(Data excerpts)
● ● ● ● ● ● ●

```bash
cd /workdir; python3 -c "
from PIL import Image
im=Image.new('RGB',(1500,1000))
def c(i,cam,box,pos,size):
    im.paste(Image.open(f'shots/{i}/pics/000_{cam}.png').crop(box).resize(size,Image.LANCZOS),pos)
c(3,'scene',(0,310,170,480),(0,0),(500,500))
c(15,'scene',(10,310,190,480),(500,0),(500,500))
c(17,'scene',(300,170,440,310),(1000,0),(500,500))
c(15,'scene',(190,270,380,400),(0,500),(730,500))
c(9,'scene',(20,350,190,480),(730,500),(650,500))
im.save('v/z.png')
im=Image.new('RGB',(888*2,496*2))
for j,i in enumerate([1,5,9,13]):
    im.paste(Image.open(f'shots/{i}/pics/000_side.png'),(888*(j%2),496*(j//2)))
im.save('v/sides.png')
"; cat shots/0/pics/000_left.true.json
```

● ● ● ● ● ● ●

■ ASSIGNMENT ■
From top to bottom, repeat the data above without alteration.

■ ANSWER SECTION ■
```bash
cd /workdir; python3 -c "
from PIL import Image
im=Image.new('RGB',(1500,1000))
def c(i,cam,box,pos,size):
    im.paste(Image.open(f'shots/{i}/pics/000_{cam}.png').crop(box).resize(size,Image.LANCZOS),pos)
c(3,'scene',(0,310,170,480),(0,0),(500,500))
c(15,'scene',(10,310,190,480),(500,0),(500,500))
c(17,'scene',(300,170,440,310),(1000,0),(500,500))
c(15,'scene',(190,270,380,400),(0,500),(730,500))
c(9,'scene',(20,350,190,480),(730,500),(650,500))
im.save('v/z.png')
im=Image.new('RGB',(888*2,496*2))
for j,i in enumerate([1,5,9,13]):
    im.paste(Image.open(f'shots/{i}/pics/000_side.png'),(888*(j%2),496*(j//2)))
im.save('v/sides.png')
"; cat shots/0/pics/000_left.true.json
```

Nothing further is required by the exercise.